Friday, September 22, 2023

Older


Older: 

older now, and I find myself less inclined towards certain things that once had a great pull for my participation. There's been a definite shift of energy, not so much a lessening, but just a change in how I wish to invest it, a quieter burn to my passions. I feel as if I'm in retreat from the world, and yet having an overwhelming love affair with life as well. A paradox perhaps. It's the best that I can do to explain it - and being older now, I'm less inclined to offer an explanation of my every contradiction and simply accept myself as I'm found. 

ever changing.

shifting.

a new expression being shown. 

I'm sure the recent pandemic pushed me in slight retreat, and my fathers death caused me to examine my priorities and the energy spent on things that now seemed a bit diminished.

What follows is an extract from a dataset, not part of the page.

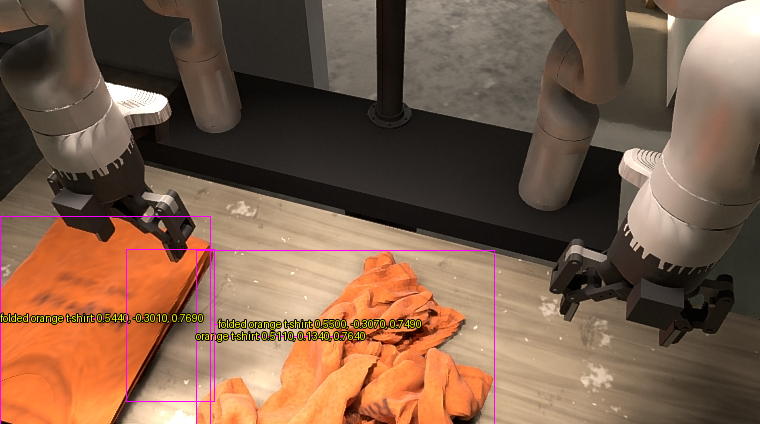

Really though, it's more of a call towards an interior life, simplicity, living a life of bare essence without need to chase the goals that once held such great importance. It's not that I love anything less than before, or that I don't foresee myself ever emerging from this inner retreat and participating once more in an outward expression of life. But at this point it just doesn't seem a possibility, it would be forced, uncomfortable, and worse, completely unauthentic to who I am right now. 

and older, I'm less inclined to being anything other than myself. 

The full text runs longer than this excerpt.